Some accounts of Atri's work challenge aspects of his public profile, in particular his claim to leadership of the Iranian student movement. In an article about an "Iran Freedom Concert" that was held at Harvard University in March 2006, the Harvard Crimson noted that Atri was the event's featured guest. It reported: "The main guest featured at the Iran Freedom Concert, activist Akbar Atri, strongly endorsed the U.S. invasions of Afghanistan and Iraq at the event. He had already discredited himself among Iranian reformists earlier this month when he appeared before Congress as a self-appointed representative of the student movement to ask for American support for regime change in Iran. If the organizers were interested in drawing attention to Iran, perhaps they would have contacted an Iranian student organization. In fact, not a single member of the Harvard Persian Society (primarily undergraduates) or the Harvard Iranian Students Association (HISA) (primarily graduates) was asked to support the concert. Only when a translator was needed did the organizers bother to contact HISA." The Crimson article added: "The need to defend human rights in Iran is as indisputable as the regime's long record of torture and suppression of basic freedoms. ... foreign interference destroys civilian lives, institutions, and infrastructure, and provides a pretext for heightened repression. Solidarity with Iranian dissidents must be sophisticated enough to avoid manipulation by the neoconservative agenda."

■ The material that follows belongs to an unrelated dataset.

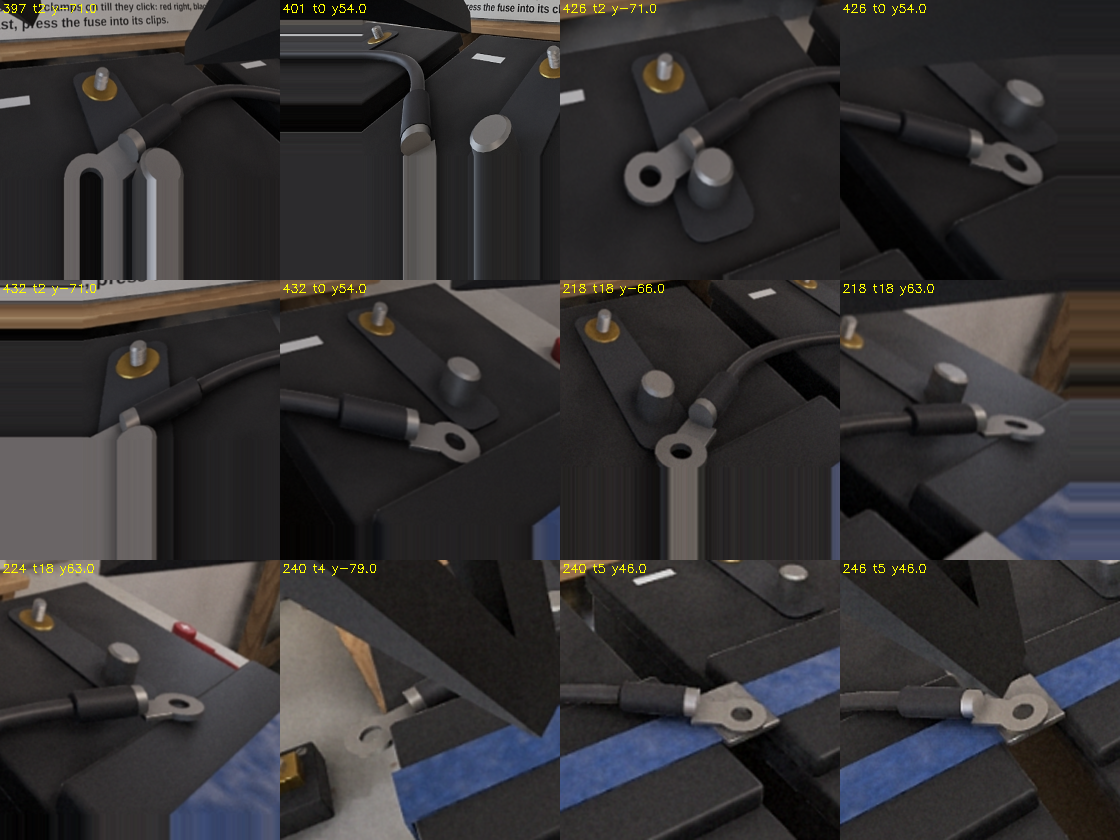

In March 2006, Atri participated in a forum on Capitol Hill sponsored by the neoconservative-led Foundation for the Defense of Democracies (FDD) aimed at building support for Iran sanctions legislation promoted by Lieberman and then-Sen. Rick Santorum (R-PA) (New York Sun, March 3, 2006). Also speaking at the event was FDD's Clifford May.


I mean, Ameriquest? The gargantuan subprime mortgage lender that was also a major funder of Progress for America? Give me a break!